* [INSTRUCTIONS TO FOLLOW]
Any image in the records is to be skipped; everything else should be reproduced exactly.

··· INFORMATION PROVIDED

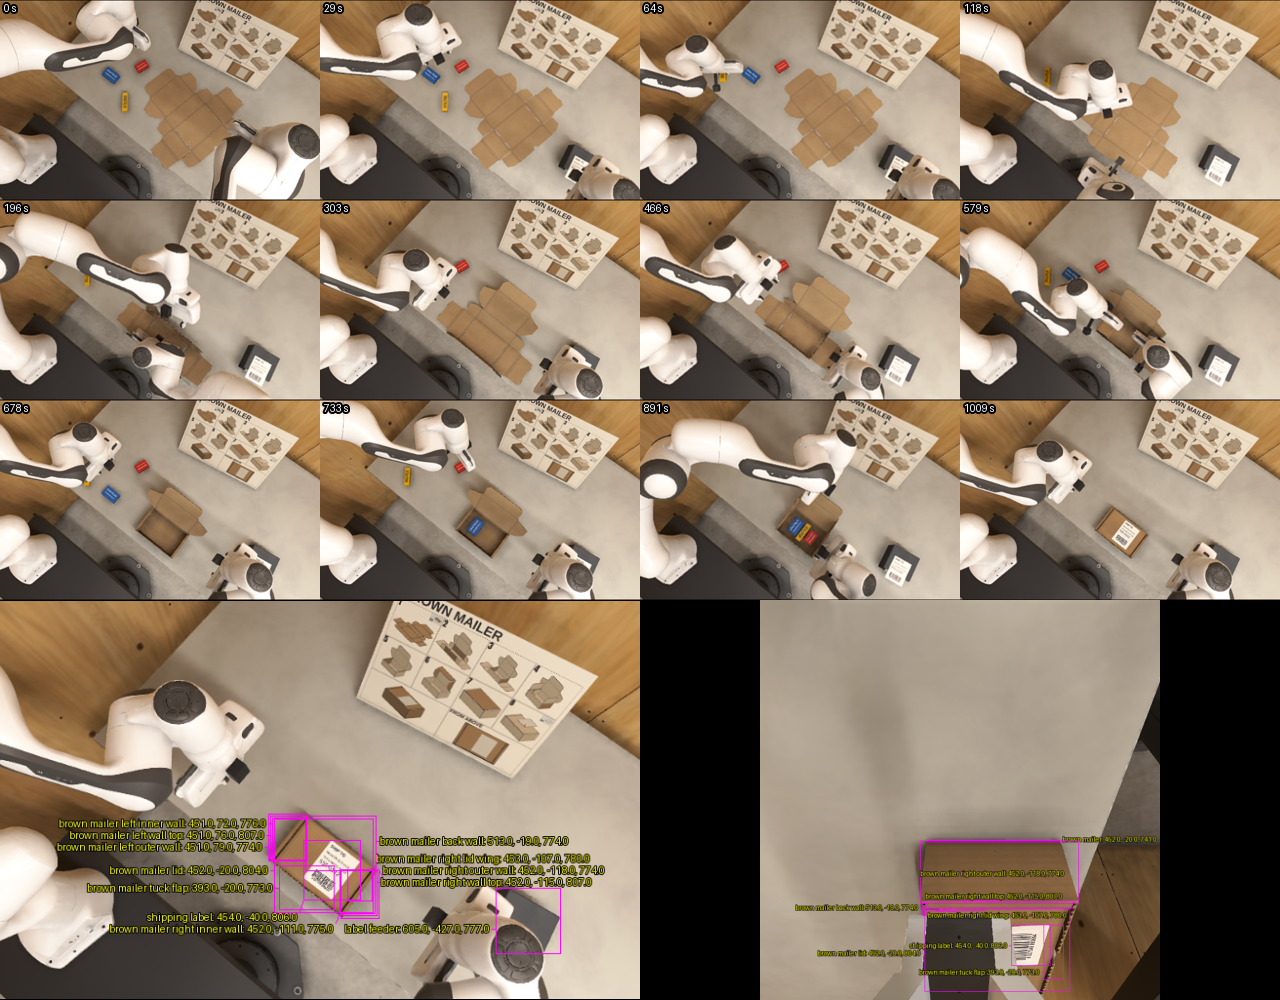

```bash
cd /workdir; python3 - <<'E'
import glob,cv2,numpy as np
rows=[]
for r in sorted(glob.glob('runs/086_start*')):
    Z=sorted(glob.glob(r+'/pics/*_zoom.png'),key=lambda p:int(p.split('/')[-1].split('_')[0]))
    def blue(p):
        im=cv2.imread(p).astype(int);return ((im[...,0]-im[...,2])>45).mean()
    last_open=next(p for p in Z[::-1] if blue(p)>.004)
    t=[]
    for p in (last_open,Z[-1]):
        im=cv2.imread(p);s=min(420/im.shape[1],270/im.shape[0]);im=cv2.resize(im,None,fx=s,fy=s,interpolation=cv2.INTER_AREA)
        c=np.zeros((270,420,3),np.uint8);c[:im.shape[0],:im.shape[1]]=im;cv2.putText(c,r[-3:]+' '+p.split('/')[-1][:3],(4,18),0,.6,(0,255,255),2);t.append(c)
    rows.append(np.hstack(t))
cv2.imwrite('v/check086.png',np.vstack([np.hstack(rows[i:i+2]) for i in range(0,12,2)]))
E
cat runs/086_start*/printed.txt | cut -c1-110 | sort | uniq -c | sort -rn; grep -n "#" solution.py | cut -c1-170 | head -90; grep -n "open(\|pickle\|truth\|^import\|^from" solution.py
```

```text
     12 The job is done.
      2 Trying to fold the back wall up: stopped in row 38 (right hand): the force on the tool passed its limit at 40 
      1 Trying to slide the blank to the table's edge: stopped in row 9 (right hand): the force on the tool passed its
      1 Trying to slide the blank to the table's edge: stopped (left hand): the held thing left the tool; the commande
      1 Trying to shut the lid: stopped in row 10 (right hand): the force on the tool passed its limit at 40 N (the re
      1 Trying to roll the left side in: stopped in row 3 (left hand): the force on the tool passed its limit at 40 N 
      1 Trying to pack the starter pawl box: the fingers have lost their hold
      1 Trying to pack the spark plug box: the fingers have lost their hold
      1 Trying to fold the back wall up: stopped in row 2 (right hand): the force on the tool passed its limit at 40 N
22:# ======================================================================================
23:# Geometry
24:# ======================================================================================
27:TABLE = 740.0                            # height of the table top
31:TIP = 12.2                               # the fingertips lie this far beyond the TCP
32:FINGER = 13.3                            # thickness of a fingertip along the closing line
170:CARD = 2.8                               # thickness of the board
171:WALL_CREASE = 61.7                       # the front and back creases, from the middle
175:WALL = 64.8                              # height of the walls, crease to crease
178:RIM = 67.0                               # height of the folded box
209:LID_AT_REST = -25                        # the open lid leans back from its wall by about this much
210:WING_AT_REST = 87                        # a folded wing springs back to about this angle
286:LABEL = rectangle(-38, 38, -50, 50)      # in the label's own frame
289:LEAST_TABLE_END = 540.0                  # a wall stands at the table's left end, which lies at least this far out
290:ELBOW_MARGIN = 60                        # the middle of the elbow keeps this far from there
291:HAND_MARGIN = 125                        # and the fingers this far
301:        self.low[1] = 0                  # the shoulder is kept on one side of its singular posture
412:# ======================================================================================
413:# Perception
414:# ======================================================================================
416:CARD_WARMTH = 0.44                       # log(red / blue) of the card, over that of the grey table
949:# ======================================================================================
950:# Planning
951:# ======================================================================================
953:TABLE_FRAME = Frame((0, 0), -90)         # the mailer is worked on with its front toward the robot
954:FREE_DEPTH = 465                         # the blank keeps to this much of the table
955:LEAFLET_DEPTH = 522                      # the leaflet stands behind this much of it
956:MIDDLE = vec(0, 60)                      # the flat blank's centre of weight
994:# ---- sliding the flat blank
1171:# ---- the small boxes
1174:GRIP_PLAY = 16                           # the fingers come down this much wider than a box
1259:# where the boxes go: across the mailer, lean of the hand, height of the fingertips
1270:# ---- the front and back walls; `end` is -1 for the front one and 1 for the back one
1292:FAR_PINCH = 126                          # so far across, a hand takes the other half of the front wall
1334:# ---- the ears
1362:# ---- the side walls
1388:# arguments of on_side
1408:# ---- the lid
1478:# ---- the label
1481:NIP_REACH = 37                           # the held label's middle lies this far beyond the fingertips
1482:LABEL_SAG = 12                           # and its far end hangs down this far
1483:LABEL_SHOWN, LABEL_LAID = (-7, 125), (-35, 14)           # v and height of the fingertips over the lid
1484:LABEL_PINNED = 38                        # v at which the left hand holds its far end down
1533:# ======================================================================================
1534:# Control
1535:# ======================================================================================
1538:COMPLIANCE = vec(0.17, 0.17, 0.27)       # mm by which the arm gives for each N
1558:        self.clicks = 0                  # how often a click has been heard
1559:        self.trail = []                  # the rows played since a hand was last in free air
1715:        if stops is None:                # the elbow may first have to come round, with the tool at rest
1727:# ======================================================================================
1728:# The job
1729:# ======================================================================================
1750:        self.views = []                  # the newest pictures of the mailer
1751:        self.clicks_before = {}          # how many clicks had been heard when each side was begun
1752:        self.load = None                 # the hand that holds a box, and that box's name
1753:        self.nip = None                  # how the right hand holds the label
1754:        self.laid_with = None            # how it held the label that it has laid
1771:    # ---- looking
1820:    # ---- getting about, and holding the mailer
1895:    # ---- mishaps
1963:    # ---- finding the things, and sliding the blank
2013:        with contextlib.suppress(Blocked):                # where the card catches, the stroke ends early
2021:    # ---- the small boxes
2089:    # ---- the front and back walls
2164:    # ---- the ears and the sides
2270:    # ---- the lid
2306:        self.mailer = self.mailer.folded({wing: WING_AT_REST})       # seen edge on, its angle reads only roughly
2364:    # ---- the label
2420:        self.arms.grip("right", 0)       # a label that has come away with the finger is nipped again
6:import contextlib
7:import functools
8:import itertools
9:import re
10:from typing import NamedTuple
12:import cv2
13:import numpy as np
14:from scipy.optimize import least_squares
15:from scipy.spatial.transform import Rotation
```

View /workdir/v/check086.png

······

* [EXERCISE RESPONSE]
```bash
cd /workdir; python3 - <<'E'
import glob,cv2,numpy as np
rows=[]
for r in sorted(glob.glob('runs/086_start*')):
    Z=sorted(glob.glob(r+'/pics/*_zoom.png'),key=lambda p:int(p.split('/')[-1].split('_')[0]))
    def blue(p):
        im=cv2.imread(p).astype(int);return ((im[...,0]-im[...,2])>45).mean()
    last_open=next(p for p in Z[::-1] if blue(p)>.004)
    t=[]
    for p in (last_open,Z[-1]):
        im=cv2.imread(p);s=min(420/im.shape[1],270/im.shape[0]);im=cv2.resize(im,None,fx=s,fy=s,interpolation=cv2.INTER_AREA)
        c=np.zeros((270,420,3),np.uint8);c[:im.shape[0],:im.shape[1]]=im;cv2.putText(c,r[-3:]+' '+p.split('/')[-1][:3],(4,18),0,.6,(0,255,255),2);t.append(c)
    rows.append(np.hstack(t))
cv2.imwrite('v/check086.png',np.vstack([np.hstack(rows[i:i+2]) for i in range(0,12,2)]))
E
cat runs/086_start*/printed.txt | cut -c1-110 | sort | uniq -c | sort -rn; grep -n "#" solution.py | cut -c1-170 | head -90; grep -n "open(\|pickle\|truth\|^import\|^from" solution.py
```

```text
     12 The job is done.
      2 Trying to fold the back wall up: stopped in row 38 (right hand): the force on the tool passed its limit at 40 
      1 Trying to slide the blank to the table's edge: stopped in row 9 (right hand): the force on the tool passed its
      1 Trying to slide the blank to the table's edge: stopped (left hand): the held thing left the tool; the commande
      1 Trying to shut the lid: stopped in row 10 (right hand): the force on the tool passed its limit at 40 N (the re
      1 Trying to roll the left side in: stopped in row 3 (left hand): the force on the tool passed its limit at 40 N 
      1 Trying to pack the starter pawl box: the fingers have lost their hold
      1 Trying to pack the spark plug box: the fingers have lost their hold
      1 Trying to fold the back wall up: stopped in row 2 (right hand): the force on the tool passed its limit at 40 N
22:# ======================================================================================
23:# Geometry
24:# ======================================================================================
27:TABLE = 740.0                            # height of the table top
31:TIP = 12.2                               # the fingertips lie this far beyond the TCP
32:FINGER = 13.3                            # thickness of a fingertip along the closing line
170:CARD = 2.8                               # thickness of the board
171:WALL_CREASE = 61.7                       # the front and back creases, from the middle
175:WALL = 64.8                              # height of the walls, crease to crease
178:RIM = 67.0                               # height of the folded box
209:LID_AT_REST = -25                        # the open lid leans back from its wall by about this much
210:WING_AT_REST = 87                        # a folded wing springs back to about this angle
286:LABEL = rectangle(-38, 38, -50, 50)      # in the label's own frame
289:LEAST_TABLE_END = 540.0                  # a wall stands at the table's left end, which lies at least this far out
290:ELBOW_MARGIN = 60                        # the middle of the elbow keeps this far from there
291:HAND_MARGIN = 125                        # and the fingers this far
301:        self.low[1] = 0                  # the shoulder is kept on one side of its singular posture
412:# ======================================================================================
413:# Perception
414:# ======================================================================================
416:CARD_WARMTH = 0.44                       # log(red / blue) of the card, over that of the grey table
949:# ======================================================================================
950:# Planning
951:# ======================================================================================
953:TABLE_FRAME = Frame((0, 0), -90)         # the mailer is worked on with its front toward the robot
954:FREE_DEPTH = 465                         # the blank keeps to this much of the table
955:LEAFLET_DEPTH = 522                      # the leaflet stands behind this much of it
956:MIDDLE = vec(0, 60)                      # the flat blank's centre of weight
994:# ---- sliding the flat blank
1171:# ---- the small boxes
1174:GRIP_PLAY = 16                           # the fingers come down this much wider than a box
1259:# where the boxes go: across the mailer, lean of the hand, height of the fingertips
1270:# ---- the front and back walls; `end` is -1 for the front one and 1 for the back one
1292:FAR_PINCH = 126                          # so far across, a hand takes the other half of the front wall
1334:# ---- the ears
1362:# ---- the side walls
1388:# arguments of on_side
1408:# ---- the lid
1478:# ---- the label
1481:NIP_REACH = 37                           # the held label's middle lies this far beyond the fingertips
1482:LABEL_SAG = 12                           # and its far end hangs down this far
1483:LABEL_SHOWN, LABEL_LAID = (-7, 125), (-35, 14)           # v and height of the fingertips over the lid
1484:LABEL_PINNED = 38                        # v at which the left hand holds its far end down
1533:# ======================================================================================
1534:# Control
1535:# ======================================================================================
1538:COMPLIANCE = vec(0.17, 0.17, 0.27)       # mm by which the arm gives for each N
1558:        self.clicks = 0                  # how often a click has been heard
1559:        self.trail = []                  # the rows played since a hand was last in free air
1715:        if stops is None:                # the elbow may first have to come round, with the tool at rest
1727:# ======================================================================================
1728:# The job
1729:# ======================================================================================
1750:        self.views = []                  # the newest pictures of the mailer
1751:        self.clicks_before = {}          # how many clicks had been heard when each side was begun
1752:        self.load = None                 # the hand that holds a box, and that box's name
1753:        self.nip = None                  # how the right hand holds the label
1754:        self.laid_with = None            # how it held the label that it has laid
1771:    # ---- looking
1820:    # ---- getting about, and holding the mailer
1895:    # ---- mishaps
1963:    # ---- finding the things, and sliding the blank
2013:        with contextlib.suppress(Blocked):                # where the card catches, the stroke ends early
2021:    # ---- the small boxes
2089:    # ---- the front and back walls
2164:    # ---- the ears and the sides
2270:    # ---- the lid
2306:        self.mailer = self.mailer.folded({wing: WING_AT_REST})       # seen edge on, its angle reads only roughly
2364:    # ---- the label
2420:        self.arms.grip("right", 0)       # a label that has come away with the finger is nipped again
6:import contextlib
7:import functools
8:import itertools
9:import re
10:from typing import NamedTuple
12:import cv2
13:import numpy as np
14:from scipy.optimize import least_squares
15:from scipy.spatial.transform import Rotation
```

View /workdir/v/check086.png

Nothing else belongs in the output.